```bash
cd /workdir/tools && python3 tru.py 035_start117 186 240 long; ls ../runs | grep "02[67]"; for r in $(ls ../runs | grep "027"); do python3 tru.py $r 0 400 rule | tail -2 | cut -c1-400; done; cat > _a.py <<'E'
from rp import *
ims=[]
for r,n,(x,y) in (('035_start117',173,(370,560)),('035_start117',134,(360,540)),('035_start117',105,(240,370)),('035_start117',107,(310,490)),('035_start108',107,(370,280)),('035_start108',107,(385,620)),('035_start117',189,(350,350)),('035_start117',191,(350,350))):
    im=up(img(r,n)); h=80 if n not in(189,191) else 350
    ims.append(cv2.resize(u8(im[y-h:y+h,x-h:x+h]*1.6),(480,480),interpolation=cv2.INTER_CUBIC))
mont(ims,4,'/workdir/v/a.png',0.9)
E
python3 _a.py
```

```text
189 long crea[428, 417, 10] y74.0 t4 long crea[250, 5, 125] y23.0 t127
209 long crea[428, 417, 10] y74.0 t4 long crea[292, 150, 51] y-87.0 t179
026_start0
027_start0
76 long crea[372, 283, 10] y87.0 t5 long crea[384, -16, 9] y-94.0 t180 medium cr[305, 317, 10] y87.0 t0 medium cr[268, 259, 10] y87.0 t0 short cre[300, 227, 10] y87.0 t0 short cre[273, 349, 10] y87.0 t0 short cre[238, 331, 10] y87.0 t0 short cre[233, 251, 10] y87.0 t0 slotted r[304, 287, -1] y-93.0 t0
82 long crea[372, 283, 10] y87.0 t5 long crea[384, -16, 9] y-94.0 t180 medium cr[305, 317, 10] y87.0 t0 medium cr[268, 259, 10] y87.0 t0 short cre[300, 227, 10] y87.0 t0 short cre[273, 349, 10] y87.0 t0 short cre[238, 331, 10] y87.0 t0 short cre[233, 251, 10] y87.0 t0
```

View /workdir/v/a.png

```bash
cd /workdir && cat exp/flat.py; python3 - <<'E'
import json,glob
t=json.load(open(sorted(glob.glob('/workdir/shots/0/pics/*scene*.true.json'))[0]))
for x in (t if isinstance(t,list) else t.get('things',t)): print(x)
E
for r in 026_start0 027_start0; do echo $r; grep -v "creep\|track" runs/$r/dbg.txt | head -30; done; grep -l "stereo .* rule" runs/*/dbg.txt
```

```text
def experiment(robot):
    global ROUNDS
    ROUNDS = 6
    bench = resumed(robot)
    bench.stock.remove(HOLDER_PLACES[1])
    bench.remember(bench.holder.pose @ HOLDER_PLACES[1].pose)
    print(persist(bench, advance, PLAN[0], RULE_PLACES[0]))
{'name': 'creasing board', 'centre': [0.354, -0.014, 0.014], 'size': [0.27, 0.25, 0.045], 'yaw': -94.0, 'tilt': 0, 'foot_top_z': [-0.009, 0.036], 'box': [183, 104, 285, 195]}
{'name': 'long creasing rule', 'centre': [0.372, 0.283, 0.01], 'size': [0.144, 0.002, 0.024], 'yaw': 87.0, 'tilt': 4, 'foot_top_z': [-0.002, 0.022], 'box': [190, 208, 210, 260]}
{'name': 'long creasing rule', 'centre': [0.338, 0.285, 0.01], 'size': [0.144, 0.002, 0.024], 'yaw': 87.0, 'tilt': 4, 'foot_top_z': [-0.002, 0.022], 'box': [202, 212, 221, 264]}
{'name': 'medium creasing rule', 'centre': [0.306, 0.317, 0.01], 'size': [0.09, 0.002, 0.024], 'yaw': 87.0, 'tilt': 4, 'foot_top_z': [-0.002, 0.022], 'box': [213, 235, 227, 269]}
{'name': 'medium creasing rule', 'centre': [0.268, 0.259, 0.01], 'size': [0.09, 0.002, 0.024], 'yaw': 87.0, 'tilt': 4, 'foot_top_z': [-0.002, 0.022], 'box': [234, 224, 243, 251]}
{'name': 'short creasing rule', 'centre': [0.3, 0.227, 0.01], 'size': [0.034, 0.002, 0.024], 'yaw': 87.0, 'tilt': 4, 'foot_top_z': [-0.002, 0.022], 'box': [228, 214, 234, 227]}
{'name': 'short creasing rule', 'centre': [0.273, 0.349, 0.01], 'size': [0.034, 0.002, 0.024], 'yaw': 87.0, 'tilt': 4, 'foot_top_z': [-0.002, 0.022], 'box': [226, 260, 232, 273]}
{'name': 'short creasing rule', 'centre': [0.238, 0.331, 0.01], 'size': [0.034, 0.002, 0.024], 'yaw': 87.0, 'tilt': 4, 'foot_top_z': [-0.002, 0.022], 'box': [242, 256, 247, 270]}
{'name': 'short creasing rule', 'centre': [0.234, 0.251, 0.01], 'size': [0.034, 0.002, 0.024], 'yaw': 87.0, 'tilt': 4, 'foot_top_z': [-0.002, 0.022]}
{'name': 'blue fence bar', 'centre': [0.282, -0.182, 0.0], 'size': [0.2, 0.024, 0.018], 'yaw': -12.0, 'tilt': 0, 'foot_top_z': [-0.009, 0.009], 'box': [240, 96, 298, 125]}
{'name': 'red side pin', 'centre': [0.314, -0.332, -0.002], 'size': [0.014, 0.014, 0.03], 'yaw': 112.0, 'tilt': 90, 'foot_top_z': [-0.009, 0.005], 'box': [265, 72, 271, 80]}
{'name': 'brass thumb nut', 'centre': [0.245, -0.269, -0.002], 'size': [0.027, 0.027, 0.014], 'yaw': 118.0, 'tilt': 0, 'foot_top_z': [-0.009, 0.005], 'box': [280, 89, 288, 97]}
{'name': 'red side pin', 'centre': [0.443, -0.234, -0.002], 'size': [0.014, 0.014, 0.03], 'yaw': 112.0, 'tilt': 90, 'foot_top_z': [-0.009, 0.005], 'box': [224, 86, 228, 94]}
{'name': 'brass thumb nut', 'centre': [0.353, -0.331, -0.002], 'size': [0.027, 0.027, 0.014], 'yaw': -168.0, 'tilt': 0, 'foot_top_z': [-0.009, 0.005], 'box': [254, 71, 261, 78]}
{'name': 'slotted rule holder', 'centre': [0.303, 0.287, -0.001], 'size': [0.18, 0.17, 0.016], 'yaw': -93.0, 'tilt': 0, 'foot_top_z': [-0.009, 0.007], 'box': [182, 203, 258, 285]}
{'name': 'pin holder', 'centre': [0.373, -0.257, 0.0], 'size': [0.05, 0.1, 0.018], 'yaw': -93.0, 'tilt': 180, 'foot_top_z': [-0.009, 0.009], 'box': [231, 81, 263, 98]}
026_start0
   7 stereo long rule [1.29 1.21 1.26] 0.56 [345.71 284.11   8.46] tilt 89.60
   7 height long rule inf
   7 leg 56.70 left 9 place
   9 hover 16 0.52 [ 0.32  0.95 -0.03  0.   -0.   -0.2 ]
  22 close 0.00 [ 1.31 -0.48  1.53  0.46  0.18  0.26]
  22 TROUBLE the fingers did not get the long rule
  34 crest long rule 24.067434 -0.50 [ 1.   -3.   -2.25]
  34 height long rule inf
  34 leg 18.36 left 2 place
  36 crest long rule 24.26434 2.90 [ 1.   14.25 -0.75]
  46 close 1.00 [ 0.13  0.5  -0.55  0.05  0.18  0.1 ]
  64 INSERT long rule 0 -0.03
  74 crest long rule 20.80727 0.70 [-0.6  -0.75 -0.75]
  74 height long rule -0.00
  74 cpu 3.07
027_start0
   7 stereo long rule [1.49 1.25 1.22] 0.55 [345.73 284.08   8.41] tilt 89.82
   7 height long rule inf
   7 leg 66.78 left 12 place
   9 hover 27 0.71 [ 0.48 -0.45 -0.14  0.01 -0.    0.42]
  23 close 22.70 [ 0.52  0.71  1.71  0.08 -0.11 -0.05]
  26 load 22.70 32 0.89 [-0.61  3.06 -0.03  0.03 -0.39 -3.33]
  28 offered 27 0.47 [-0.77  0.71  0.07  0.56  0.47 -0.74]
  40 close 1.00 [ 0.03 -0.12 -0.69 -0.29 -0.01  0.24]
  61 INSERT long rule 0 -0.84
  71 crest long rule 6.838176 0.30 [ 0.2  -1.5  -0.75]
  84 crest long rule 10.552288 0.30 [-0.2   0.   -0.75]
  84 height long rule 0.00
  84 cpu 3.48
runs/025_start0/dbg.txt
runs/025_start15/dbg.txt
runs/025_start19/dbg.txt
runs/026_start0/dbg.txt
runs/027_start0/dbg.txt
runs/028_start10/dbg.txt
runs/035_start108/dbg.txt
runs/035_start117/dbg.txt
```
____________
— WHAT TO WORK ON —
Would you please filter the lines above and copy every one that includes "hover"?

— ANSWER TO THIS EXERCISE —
   9 hover 16 0.52 [ 0.32  0.95 -0.03  0.   -0.   -0.2 ]
   9 hover 27 0.71 [ 0.48 -0.45 -0.14  0.01 -0.    0.42]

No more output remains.